Молчит. Палкой орудует в баке. И пиджак на нем новый почти, только пуговиц не хватает. Он с этих помоек, как кот, жирует прямо.

— Как ваше здоровьице, говорю, Леопольд?

— Мое здоровье, — отвечает, — отменное. А твое поправить нечем.

Нечем, как же! А у самого карман задний весь расперло. Не хрен же у него из жопы растет, правильно? Облизала горячие губы:

— А где наши азеры, вы не в курсе?

— Ваши азеры черножопые?! Овчарка кавказская! — и как палкой на нее замахнется.

А она далеко была, а все равно отскочила. Без ума человек, что с ним спорить? — и пошла на троллейбус.

Надо было не здесь поворачивать, к этой речке-вонючке, к этой Яузе-кляузе — и уперлась в него, мост не мост, так — горбатится. По нему трубы на тот берег бегут и ступеньки… Вот они-то и зовут, так бывает зовут, аж звенят! Те, большие мосты — нет, а этот вот как будто специально для нее, как хрустальная туфелька. А во сне он еще даже меньше, как в Песчановке был, и лететь с него долго-долго и весело, как девчонкой летела, и бычки видны, и мальки как шныряют, и крабики зарываются…

А нельзя. Ее Машенька ждет.

Подошла к самой речке, а в ней пятна бензиновые раскрываются — цветы Москвы, надо же, даже слышно, как пахнут, — и за ограду схватилась, чтобы на мост не идти.

* * *

Там хохлы, за мостом-то, — если спать еще не легли, разливают. Поллитровку на всех.

А ей много не надо! Они там ремонтируют в полуподвале банк, не банк… и вповалку прямо и спят.
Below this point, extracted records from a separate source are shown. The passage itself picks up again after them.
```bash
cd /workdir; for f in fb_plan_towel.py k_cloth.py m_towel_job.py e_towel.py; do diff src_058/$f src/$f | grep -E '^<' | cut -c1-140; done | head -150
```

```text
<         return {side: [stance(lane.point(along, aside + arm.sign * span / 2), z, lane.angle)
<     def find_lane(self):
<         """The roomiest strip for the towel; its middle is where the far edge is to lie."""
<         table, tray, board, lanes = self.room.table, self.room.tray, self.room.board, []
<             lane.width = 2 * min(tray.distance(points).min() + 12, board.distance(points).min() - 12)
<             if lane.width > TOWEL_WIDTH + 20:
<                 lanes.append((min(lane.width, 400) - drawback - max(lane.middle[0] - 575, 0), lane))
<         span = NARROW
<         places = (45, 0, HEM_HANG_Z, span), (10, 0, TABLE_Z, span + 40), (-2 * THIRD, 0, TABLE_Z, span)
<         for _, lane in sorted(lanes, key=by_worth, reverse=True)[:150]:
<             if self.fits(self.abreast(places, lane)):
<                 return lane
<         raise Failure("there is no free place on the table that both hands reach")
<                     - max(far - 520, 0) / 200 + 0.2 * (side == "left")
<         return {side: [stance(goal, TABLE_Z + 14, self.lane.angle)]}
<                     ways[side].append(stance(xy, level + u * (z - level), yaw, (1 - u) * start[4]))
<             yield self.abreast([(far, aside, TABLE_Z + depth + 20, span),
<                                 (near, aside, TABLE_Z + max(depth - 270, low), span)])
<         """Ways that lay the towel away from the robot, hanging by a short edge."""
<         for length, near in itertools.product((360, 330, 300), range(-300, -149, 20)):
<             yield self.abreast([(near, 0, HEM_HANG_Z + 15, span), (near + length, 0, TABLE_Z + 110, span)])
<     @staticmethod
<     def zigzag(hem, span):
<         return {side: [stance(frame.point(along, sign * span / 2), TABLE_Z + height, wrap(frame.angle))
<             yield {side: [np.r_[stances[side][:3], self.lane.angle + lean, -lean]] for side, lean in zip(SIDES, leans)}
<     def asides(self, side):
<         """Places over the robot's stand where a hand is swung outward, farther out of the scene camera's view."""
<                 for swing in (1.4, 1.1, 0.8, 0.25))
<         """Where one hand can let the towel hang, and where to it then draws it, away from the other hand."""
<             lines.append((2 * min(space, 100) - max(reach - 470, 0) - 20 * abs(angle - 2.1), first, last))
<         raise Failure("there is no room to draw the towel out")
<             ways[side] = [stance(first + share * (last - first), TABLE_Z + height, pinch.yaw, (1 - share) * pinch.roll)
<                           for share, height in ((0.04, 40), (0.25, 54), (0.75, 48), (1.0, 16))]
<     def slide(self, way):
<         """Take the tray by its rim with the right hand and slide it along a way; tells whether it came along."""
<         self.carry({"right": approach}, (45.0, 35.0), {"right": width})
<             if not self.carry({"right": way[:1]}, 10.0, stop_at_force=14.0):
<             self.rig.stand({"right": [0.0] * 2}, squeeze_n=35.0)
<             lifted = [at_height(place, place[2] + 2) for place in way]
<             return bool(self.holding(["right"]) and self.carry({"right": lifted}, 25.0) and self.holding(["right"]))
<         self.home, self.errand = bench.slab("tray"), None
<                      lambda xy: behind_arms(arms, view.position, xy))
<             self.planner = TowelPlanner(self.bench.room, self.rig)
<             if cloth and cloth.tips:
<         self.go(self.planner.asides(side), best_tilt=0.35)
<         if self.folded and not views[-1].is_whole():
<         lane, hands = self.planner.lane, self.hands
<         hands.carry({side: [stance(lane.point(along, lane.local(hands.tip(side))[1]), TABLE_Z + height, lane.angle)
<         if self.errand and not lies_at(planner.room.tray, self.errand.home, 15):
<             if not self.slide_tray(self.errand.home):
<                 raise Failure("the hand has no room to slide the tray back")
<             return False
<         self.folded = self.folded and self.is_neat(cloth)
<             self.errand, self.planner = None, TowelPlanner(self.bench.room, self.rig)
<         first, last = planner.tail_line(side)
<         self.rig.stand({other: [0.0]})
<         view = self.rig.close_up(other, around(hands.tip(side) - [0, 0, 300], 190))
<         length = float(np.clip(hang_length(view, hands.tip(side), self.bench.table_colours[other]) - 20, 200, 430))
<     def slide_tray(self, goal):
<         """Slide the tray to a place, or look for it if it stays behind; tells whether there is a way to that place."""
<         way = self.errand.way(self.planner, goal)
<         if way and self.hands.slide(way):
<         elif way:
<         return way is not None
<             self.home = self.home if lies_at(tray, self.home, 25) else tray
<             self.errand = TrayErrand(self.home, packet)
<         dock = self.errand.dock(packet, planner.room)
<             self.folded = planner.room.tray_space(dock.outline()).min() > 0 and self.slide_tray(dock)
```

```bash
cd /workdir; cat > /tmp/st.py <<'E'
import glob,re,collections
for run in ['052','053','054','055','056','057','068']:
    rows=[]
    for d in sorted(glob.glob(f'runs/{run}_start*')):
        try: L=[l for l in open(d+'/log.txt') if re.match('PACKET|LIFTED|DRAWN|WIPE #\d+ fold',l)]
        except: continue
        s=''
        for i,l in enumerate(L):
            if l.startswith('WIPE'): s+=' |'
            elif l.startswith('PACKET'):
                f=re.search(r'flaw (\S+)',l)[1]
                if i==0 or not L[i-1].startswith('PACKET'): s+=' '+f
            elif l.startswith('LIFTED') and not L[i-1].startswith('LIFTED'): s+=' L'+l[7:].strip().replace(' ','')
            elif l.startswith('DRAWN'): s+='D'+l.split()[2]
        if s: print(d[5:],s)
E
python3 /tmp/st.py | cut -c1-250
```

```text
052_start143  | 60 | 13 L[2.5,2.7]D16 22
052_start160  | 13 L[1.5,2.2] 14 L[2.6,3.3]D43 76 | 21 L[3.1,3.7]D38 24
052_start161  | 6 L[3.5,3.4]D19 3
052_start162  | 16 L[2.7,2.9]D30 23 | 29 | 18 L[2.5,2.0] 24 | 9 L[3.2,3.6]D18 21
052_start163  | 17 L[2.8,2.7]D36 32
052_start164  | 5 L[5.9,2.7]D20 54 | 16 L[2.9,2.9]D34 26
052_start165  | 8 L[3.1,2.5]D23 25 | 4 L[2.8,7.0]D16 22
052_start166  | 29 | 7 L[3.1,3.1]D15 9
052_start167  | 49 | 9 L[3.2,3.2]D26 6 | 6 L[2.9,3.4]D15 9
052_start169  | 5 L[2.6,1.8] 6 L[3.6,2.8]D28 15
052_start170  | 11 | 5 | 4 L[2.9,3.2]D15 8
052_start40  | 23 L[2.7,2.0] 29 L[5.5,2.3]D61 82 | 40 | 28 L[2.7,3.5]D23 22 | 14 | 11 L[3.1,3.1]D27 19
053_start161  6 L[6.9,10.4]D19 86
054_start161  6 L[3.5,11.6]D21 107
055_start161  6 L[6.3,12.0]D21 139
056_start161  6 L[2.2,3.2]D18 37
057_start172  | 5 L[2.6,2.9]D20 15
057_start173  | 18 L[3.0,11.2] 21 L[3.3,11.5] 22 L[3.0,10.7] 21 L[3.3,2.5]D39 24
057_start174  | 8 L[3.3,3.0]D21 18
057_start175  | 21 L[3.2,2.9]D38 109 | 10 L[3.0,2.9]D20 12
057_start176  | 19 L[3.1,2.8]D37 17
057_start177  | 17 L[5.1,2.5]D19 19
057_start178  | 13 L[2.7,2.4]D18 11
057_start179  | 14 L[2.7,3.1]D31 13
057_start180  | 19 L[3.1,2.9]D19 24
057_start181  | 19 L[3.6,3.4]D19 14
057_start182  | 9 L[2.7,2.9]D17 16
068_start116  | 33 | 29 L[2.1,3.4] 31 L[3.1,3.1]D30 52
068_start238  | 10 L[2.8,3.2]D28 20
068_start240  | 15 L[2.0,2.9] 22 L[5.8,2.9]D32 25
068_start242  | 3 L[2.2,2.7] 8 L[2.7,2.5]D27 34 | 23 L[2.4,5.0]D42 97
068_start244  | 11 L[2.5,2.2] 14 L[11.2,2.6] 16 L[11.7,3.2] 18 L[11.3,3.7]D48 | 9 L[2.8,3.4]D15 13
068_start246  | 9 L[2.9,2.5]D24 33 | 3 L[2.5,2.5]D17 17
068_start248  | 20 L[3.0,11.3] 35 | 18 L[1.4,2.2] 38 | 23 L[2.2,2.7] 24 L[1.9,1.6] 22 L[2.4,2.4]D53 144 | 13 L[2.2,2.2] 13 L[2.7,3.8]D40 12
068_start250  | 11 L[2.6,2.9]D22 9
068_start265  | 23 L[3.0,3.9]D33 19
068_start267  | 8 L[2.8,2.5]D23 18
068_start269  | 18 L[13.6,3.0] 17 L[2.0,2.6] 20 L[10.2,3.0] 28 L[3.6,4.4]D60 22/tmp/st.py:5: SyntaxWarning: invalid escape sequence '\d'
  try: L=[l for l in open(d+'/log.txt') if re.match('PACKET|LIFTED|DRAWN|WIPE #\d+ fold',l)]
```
Тепло еще было в том месяце, она к ним, как к людям, по-соседски пошла — со своими консервами, капуста под маринадом, вкусная очень и полезная. Так они ее вместо капусты по кругу пустили. Претерпевала как могла. А оказалось, все задаром. Денег-то нету ни у кого. Им деньги в конце выдают, а пока они целый божий день за кусок колбасы корячатся и одну поллитровку на семь мужиков-то. Как нерусские, честное слово, такое унижение позволять!

Разливают сейчас. Им хорошую водку бригадир выставляет. Только мало, а так-то… И на ограду посильней навалилась, чтоб на мост не пойти, — и живот весь от этого разболелся.

Ее Машенька ждет, это Оля и Миша живут за отцом, — и от боли вся скрючилась — отравилась, вот в чем штука-то! — она ему денег на водяру дала, а он пойла принес, блядь такой! — а зато он ее больше выпил в четыре… в пять раз! может, сдох уже? — и увидела через улицу на другой стороне двух парней, и пошла к ним, согнулась немного, а все же дошла — они пиво глотали из ненаших бутылок.